Areas of intervention: Pathfinder for advanced research, supporting future and emerging breakthrough, market-creating and/or deep tech technologies; the Accelerator, bridging the financing gap between late stages of R&I activities and market take-up, to effectively deploy breakthrough, market-creating innovation and scale up companies where the market does not provide viable financing; additional EIC activities such as prizes and fellowships, and business added-value services.
(b)European innovation ecosystems
Areas of intervention: activities including in particular connecting, where relevant in cooperation with the EIT, with national and regional innovation actors and supporting the implementation of joint cross-border innovation programmes by Member States, Regions and associated countries, from the exchange of practice and knowledge on innovation regulation to the enhancement of soft skills for innovation to research and innovation activities, including open or user-led innovation, to boost the effectiveness of the European innovation system. This should be implemented in synergy with, among others, the ERDF support for innovation eco-systems and interregional partnerships around smart specialisation topics.
(c)The European Institute of Innovation and Technology
Areas of intervention (defined in Annex II): sustainable innovation ecosystems across Europe; innovation and entrepreneurial skills in a lifelong learning perspective, including increasing capacities of higher education institutions across Europe; new solutions to market to address global challenges; synergies and value added within the Programme.

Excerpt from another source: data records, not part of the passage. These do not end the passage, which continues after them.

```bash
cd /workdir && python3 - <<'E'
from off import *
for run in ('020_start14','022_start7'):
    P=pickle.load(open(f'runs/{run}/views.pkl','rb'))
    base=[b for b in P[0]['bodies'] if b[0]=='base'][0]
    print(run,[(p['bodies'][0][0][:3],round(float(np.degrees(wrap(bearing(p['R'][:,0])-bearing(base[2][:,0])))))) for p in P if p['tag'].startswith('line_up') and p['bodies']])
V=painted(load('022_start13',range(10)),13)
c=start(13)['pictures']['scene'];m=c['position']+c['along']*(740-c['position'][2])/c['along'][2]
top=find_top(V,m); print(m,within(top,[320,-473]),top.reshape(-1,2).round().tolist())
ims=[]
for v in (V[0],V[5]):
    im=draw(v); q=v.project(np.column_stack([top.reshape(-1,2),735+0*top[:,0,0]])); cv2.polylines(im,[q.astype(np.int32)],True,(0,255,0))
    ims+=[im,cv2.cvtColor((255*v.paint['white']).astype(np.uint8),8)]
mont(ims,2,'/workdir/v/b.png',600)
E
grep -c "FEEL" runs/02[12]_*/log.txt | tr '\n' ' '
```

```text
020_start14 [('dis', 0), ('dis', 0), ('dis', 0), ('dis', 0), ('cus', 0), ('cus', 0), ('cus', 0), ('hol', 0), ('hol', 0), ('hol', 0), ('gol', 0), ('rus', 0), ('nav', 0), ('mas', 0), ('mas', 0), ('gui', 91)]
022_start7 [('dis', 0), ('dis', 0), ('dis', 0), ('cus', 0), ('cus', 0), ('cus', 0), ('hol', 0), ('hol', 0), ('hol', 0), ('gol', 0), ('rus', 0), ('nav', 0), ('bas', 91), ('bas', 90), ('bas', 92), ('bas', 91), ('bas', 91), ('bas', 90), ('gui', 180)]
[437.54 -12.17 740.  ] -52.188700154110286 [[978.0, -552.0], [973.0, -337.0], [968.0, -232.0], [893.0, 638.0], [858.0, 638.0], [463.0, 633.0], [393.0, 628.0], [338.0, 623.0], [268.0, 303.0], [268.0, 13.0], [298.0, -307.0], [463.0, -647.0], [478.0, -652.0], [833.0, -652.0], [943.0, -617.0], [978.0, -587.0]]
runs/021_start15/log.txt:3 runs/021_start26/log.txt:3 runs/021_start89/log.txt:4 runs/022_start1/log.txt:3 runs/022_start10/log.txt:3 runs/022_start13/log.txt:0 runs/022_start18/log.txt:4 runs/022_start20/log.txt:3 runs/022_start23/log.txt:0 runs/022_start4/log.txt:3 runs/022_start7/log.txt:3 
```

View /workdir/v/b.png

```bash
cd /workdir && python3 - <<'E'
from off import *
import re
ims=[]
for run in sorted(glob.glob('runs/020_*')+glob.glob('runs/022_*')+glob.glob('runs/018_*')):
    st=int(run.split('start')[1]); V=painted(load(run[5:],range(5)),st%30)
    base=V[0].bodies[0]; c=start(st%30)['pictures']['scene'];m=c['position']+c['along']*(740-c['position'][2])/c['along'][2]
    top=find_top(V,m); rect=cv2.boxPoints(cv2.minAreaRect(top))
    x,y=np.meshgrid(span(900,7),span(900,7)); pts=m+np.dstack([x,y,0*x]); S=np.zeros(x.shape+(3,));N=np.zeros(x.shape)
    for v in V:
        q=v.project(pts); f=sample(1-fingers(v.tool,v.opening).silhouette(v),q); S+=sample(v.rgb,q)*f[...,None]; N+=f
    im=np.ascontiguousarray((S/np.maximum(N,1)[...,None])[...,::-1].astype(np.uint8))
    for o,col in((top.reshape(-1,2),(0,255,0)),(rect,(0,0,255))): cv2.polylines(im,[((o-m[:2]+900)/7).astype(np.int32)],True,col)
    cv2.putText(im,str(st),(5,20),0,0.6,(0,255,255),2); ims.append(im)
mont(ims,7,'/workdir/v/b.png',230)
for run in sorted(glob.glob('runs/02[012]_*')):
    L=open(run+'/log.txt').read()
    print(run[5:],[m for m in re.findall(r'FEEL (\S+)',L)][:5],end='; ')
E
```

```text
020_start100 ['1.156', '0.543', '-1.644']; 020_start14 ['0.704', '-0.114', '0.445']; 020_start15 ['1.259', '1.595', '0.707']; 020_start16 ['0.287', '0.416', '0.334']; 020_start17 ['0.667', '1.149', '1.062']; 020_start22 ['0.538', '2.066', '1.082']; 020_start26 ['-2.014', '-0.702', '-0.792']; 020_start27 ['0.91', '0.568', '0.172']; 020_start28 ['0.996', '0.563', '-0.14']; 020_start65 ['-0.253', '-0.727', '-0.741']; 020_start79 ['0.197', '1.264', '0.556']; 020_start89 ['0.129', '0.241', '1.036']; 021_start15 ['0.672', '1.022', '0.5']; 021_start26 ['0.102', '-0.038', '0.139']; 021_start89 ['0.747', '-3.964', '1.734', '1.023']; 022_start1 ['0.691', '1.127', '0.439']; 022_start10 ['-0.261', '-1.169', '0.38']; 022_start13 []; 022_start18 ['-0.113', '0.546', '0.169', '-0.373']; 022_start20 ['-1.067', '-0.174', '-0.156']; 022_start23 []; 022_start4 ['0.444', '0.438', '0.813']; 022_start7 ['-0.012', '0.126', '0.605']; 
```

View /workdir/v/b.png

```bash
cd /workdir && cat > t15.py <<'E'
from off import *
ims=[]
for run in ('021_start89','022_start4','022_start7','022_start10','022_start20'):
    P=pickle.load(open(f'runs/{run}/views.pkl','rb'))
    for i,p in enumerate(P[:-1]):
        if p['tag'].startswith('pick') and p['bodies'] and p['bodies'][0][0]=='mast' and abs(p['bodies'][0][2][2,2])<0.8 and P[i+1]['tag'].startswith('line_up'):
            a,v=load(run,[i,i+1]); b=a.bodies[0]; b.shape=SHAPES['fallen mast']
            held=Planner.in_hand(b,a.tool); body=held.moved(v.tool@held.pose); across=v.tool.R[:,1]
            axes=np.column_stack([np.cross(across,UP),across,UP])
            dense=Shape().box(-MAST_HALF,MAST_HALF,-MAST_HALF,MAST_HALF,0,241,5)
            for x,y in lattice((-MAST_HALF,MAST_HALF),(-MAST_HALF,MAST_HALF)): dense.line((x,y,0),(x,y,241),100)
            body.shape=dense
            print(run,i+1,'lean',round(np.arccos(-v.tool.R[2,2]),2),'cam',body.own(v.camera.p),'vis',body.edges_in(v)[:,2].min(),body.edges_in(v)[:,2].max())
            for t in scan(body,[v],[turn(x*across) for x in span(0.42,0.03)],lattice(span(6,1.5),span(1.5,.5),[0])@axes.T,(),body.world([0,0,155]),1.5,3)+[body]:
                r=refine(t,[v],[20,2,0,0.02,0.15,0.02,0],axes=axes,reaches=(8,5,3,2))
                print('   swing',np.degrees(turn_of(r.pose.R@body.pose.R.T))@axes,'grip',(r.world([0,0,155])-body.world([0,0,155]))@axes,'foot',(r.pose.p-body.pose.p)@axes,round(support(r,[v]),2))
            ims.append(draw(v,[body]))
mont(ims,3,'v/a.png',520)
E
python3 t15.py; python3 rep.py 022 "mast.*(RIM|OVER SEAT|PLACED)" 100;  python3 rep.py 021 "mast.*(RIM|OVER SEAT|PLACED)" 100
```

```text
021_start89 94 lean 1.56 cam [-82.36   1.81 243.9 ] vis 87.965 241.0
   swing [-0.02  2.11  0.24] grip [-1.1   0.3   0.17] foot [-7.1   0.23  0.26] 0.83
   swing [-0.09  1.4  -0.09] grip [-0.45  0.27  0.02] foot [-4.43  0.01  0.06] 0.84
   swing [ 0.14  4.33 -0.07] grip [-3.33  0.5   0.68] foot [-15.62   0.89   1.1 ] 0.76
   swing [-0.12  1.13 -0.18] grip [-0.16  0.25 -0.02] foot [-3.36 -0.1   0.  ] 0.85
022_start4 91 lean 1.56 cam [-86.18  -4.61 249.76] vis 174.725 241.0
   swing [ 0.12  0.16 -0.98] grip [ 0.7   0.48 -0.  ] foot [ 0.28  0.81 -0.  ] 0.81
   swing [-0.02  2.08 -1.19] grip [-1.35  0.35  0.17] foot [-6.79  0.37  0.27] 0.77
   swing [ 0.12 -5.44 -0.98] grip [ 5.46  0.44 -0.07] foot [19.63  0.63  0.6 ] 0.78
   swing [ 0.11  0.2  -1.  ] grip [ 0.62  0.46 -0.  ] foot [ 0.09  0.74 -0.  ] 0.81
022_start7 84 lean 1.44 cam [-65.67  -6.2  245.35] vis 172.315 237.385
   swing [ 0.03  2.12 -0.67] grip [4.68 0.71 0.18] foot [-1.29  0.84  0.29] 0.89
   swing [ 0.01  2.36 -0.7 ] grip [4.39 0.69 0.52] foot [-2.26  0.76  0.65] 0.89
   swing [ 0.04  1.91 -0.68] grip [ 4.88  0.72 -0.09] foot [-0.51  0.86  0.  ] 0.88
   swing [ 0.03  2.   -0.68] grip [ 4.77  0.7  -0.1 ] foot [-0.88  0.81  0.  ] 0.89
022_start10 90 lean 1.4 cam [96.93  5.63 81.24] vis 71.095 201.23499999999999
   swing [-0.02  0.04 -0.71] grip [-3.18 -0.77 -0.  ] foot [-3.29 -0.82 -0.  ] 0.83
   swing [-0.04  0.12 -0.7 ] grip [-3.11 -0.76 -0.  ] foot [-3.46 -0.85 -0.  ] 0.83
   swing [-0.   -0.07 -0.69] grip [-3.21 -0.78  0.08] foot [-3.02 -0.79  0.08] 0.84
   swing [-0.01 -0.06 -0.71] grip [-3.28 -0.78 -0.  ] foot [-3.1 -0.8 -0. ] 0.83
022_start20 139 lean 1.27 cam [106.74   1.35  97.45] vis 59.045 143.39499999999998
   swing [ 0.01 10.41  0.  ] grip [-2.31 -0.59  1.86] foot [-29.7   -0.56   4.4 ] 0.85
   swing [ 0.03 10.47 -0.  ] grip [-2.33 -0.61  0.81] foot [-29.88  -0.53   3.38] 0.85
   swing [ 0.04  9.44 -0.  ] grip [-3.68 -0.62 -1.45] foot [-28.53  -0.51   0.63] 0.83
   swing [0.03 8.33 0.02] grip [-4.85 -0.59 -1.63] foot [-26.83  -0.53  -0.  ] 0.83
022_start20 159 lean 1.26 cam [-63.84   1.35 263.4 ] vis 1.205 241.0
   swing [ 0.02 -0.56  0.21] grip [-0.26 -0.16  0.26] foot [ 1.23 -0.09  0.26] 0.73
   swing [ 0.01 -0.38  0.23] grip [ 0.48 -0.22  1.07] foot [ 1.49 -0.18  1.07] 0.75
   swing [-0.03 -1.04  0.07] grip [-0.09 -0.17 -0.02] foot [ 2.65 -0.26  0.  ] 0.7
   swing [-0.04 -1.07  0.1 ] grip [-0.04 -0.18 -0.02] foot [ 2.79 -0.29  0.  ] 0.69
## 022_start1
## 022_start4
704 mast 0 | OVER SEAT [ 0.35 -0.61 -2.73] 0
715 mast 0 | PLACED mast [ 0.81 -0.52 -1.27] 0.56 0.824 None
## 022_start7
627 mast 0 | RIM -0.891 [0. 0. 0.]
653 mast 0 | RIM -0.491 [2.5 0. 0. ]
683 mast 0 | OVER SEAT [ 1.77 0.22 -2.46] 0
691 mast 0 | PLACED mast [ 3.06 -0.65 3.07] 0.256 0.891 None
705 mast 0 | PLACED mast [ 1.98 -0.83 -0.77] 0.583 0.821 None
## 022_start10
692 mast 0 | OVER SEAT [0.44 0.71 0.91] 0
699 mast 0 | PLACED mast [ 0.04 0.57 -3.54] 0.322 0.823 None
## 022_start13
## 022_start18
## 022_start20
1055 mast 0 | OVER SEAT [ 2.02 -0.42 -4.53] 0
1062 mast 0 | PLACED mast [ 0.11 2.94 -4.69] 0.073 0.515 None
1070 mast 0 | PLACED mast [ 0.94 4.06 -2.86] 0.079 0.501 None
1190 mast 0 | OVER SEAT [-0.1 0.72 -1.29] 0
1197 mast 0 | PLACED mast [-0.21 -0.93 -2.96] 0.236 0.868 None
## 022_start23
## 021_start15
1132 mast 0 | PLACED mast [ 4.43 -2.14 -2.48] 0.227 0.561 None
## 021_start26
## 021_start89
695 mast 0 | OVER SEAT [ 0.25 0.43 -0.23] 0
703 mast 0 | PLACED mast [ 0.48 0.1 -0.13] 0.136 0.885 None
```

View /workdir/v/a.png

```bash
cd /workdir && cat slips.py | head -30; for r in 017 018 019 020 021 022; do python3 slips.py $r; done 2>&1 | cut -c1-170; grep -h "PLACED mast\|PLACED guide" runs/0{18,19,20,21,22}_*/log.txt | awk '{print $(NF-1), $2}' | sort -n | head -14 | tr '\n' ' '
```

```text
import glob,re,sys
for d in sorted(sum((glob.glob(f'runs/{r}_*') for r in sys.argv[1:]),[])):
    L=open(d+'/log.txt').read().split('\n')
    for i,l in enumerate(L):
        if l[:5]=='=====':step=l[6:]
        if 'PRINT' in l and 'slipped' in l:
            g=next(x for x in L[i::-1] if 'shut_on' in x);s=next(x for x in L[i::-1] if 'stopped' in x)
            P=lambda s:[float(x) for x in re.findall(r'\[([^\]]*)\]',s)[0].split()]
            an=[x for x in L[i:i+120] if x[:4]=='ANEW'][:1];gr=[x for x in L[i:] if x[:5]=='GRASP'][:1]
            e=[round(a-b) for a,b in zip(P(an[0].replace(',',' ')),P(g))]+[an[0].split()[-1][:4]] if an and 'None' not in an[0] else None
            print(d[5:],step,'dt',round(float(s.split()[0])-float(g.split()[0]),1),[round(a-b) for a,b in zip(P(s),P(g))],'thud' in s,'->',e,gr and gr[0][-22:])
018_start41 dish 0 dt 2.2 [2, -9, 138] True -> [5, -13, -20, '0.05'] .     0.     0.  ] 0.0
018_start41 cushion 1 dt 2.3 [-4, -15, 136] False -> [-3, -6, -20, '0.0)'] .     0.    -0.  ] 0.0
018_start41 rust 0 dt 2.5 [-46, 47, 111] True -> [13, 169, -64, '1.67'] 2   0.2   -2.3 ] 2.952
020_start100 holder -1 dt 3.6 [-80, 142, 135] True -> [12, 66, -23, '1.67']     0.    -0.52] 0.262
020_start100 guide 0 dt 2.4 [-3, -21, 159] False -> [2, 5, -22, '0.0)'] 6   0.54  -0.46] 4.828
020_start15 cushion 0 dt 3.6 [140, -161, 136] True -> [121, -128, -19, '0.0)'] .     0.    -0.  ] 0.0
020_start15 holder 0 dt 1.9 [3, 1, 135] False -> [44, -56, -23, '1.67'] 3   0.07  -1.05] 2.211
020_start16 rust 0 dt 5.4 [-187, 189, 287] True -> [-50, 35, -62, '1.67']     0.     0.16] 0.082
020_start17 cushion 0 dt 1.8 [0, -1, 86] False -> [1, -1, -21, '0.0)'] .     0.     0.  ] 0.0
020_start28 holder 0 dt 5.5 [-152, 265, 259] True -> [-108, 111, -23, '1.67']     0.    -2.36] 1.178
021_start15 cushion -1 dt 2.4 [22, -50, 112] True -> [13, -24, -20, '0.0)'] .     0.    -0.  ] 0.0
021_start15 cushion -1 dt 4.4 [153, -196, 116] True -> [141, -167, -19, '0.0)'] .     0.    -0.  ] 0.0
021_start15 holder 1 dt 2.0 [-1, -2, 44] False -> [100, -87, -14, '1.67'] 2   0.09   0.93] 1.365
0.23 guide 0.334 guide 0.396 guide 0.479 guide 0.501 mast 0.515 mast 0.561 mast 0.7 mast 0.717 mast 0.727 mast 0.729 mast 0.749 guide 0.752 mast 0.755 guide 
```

(4) Part ‘Widening Participation and Strengthening the ERA’
Through the following activities, this part shall pursue the specific objectives as set out in point (d) of Article 3(2). It shall also contribute to the other specific objectives of the Programme as referred to in Article 3. While underpinning the entire Programme, this part shall support activities that contribute to attracting talent, fostering brain circulation and preventing brain drain, a more knowledge-based and innovative and gender-equal Europe, at the front edge of global competition, fostering transnational cooperation and thereby optimising national strengths and potential across the whole Europe in a well-performing ERA, where knowledge and a highly skilled workforce circulate freely in a balanced manner, where the results of R&I are widely disseminated to as well as understood and trusted by informed citizens and benefit society as a whole, and where Union policy, in particular R&I policy, is based on high quality scientific evidence.
This Part shall also support activities aimed at improving the quality of proposals from legal entities from low R&I performing countries, such as professional pre-proposal checks and advice, and boosting the activities of National Contact Points to support international networking, as well as activities aimed at supporting legal entities from low R&I performing countries joining already selected collaborative projects in which legal entities from such countries are not participating.
Areas of intervention: widening participation and spreading excellence, including through teaming, twinning, ERA-Chairs, European Cooperation in Science and Technology (COST), excellence initiatives and activities to foster brain circulation; reforming and enhancing the European R&I system, including through for example supporting national R&I policy reform, providing attractive career environments, and supporting gender and citizen science.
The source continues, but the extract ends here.